One problem are the huge tax breaks on environmental easements that have prompted the IRS to audit NC and other 'big green' organizations --indeed, the Washington Post ran a whole series that was ignored in Maine Media;, but resonated all the way to Colorado and the Buffalo Ridge wind farm on a nature preserve in N. Dakota. see http://www.propertyrightsresearch.org/2004/articles/irs_to_audit_nature_...
The details are staggering:
"The audit was triggered by a report in the Washington Post in 2003 about the conservation organization (followed by an entire series on the organization, here). The report startled members of the Conservacy by revealing that executives on the board of the Conservanccy had paid millions in environmental fines. It also revealed close ties to oil and mining companies and chemical manufacturers and mishandled profit-making activities by the Conservancy, including oil drilling and hotels. Land bought for conservation purposes might be preserved or it might be sold, in part, for development, with some restrictions. Even worse, the report revealed a tax dodge that the Conservancy had used in some of its land purchases. The charity would purchase a parcel of land but then sell it at a loss, based on some development restrictions, to a buyer, often one of its own trustees.
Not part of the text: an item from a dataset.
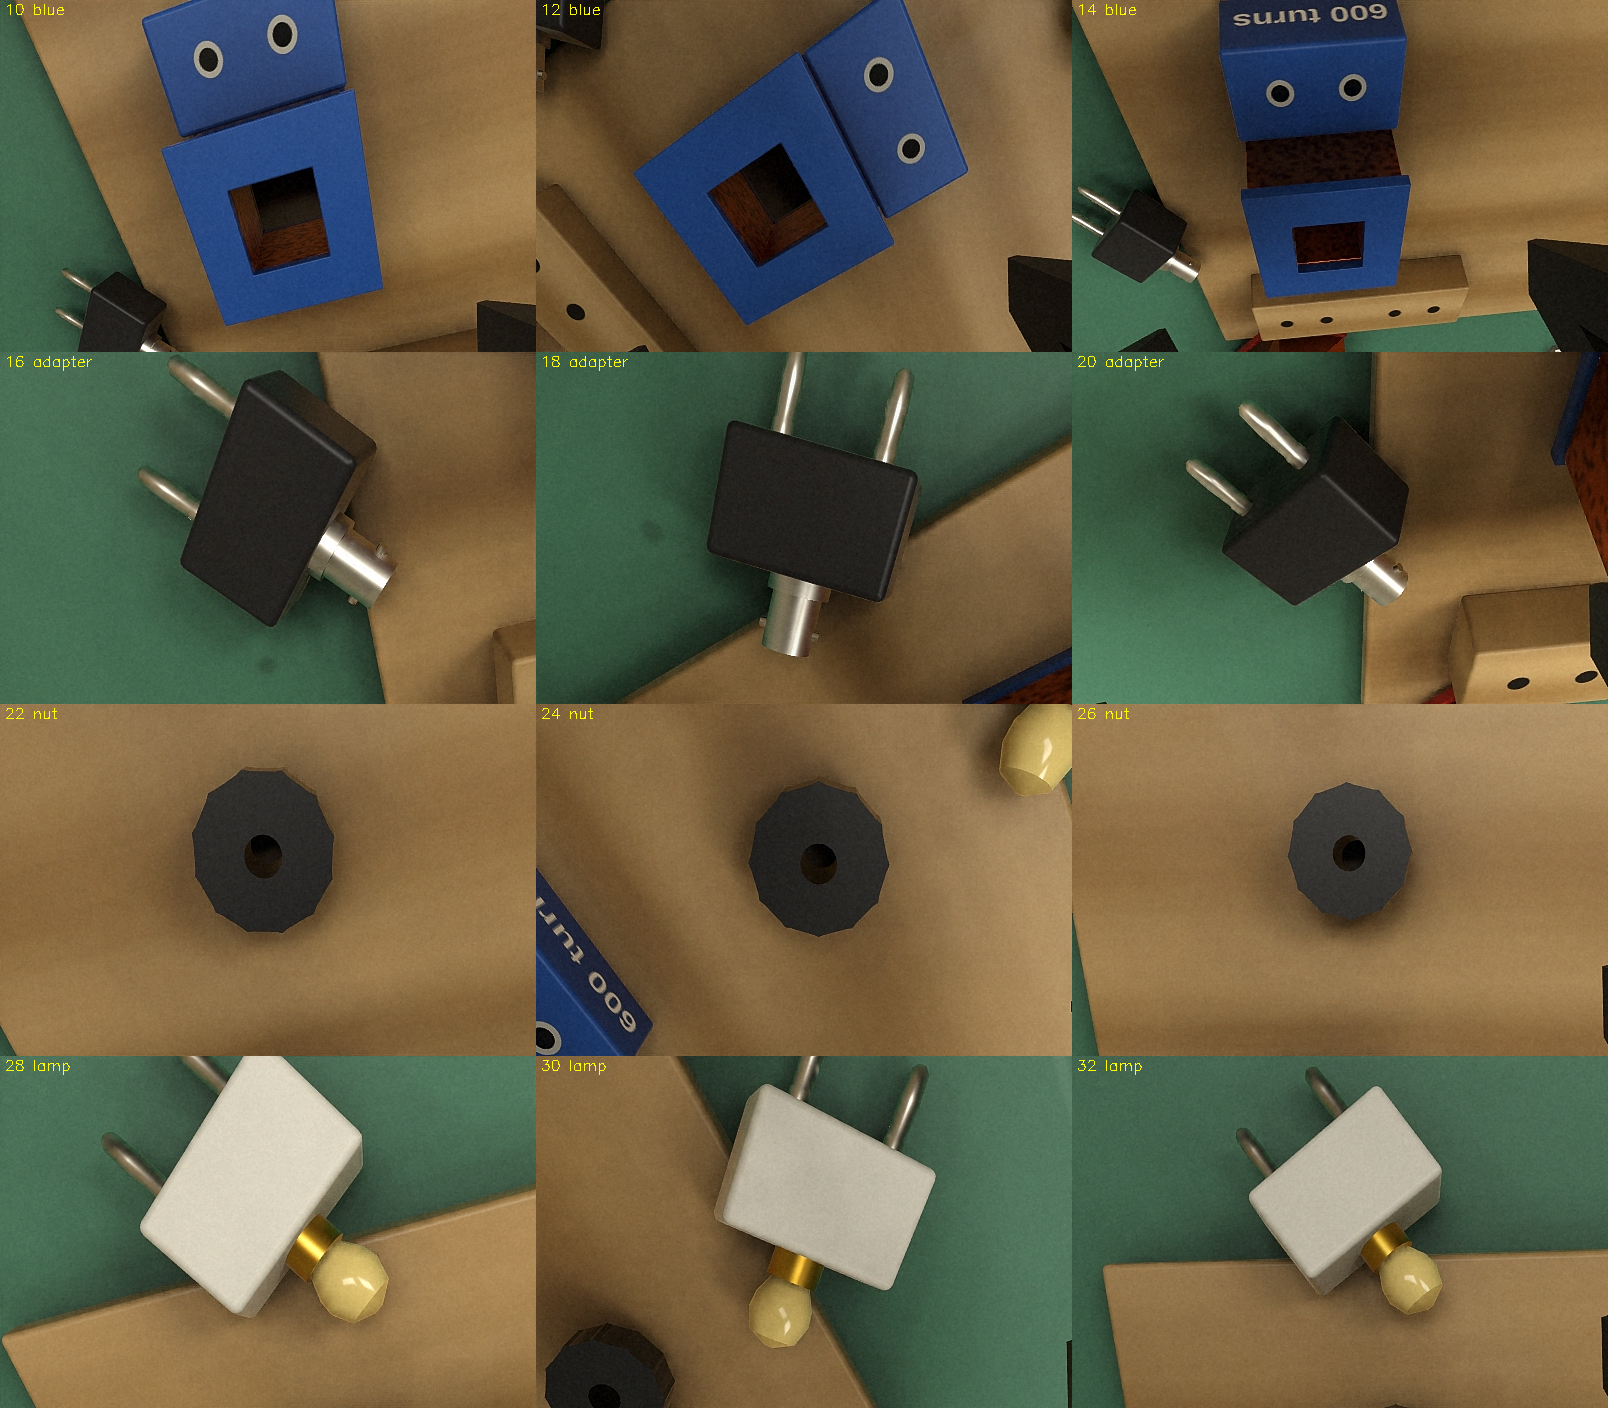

The buyer would then make cash contributions to the Conservancy in an amount approximately equal to the Conservancy's loss on the sale. By arranging the sale and contribution in this way, the Conservancy would be essentially whole after the transaction, but the buyer would benefit by having a charitable tax deduction for the cash gift. The ultimate loser was the federal fisc. See more about these deals and the IRS's response to them in this Washington Post story from 2004."
Let me point out that these contraversal easements have been finally removed from the IRS's 'dirty dozen' list
of "abusive transactions"...see “Conservation Easements Removed from "Dirty Dozen" List. http://www.landtrustalliance.org/policy/taxincentives/ce-audits/irs-audi...
The foul odor lingers till today:
Then there are the links between donations to public broadcasting by wind corporations underwriting programs which extol the virtues of wind and downplay the concerns of neighbors and others......a hundred thousand here; a hundred there and pretty soon you have ethical and moral corruption of some of America's once respected organizations.
The Nature Conservancy was a major donor to the Democratic Party and their causes over the past few years; and unless MPBN is a money laundering operation, one has to look askance at favorable treatment of their candidates and causes or is it 'hold your nose' all the way to the bank?
It is time to expose this moral decay; time for MAINEWIKILEAKS to release the IRS audits, time to make the inner workings of MPBN visible and show people how underwriting results in favorable publicity, which in turn paves the way for permits and subsidies from the wealthy policy makers who are their core constituency.